- Also known as: Jefferson
- Born: Geoffrey Turton 11 March 1944 (age 82)
- Origin: Birmingham, England
- Years active: 1960s–present
- Label: Pye/Pye Piccadilly

= Geoff Turton =

British singer (born 1944)

Geoffrey Turton (born 11 March 1944, Birmingham, England), who also recorded under the name Jefferson, is a British singer. His musical career began as the falsettist lead singer and rhythm guitarist of The Rockin' Berries in 1961, which had a number of hits in the UK and Europe. The group was best known for its covers, and Turton did much of the searching and decision work as to what was to be sung.

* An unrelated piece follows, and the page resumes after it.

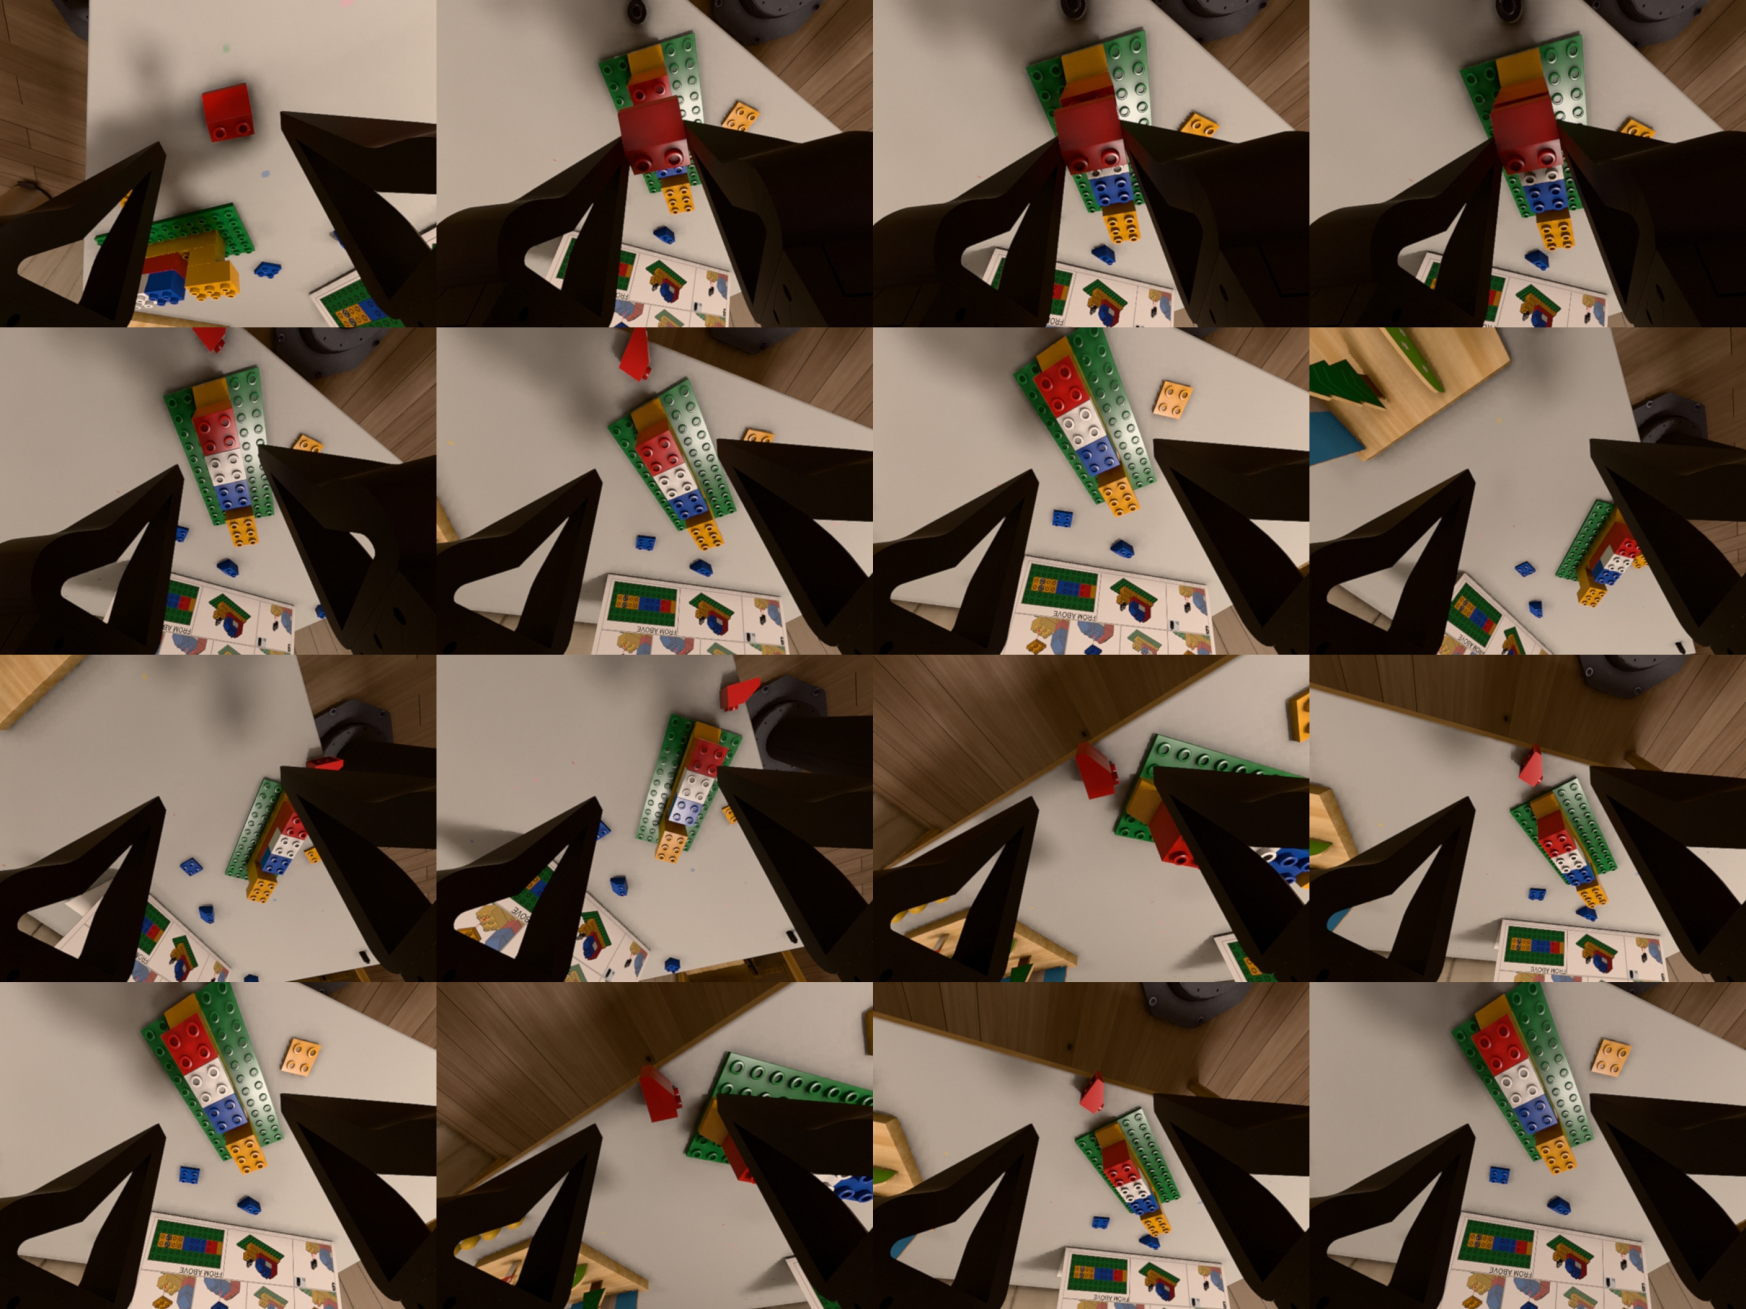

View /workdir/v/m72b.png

When the group broke up in 1968 Turton started a solo career, releasing a single "Don't You Believe It" on Piccadilly Records. It flopped, and Piccadilly head John Schroeder suggested that Turton change his name to Jefferson. At that time, Turton recorded the original version of "Love Grows (Where My Rosemary Goes)" (unreleased). The single "Montage" failed to chart, but its follow-up "The Colour of My Love" was a hit in the UK (peaking at No. 22 in the UK Singles Chart) and the United States (reaching No. 68 on the Billboard Hot 100), and an LP was issued following its success. A third single, "Baby Take Me in Your Arms", was not a hit in the UK but cracked the Top 30 in the U.S. (No. 23) and Canada (No. 15), justifying the release of a North American album. At the time of this single's success, Turton was hurt in a car crash, and so he did not make any live appearances. After a six-month hospital stay, Turton recorded a second which was never released by his label Pye Records, and his career stalled in the UK. He began touring the U.S., where he was still able to get gigs based on the success of "Baby Take Me in Your Arms". He then secured a recording contract with Polygram Records, released another album and the single "I Love You This Much" (later covered by Mouth & MacNeal on the album Pocket Full of Hits).

He resumed under his given name when The Rockin' Berries reunited in the late 1970s, and toured with them (as well as doing solo shows in the UK) into the 1990s. In 2001, Castle Records released The Colour of My Love -- The Pye Anthology, a CD composed of his 1969 album The Colour of My Love plus much of his previously unreleased Pye material.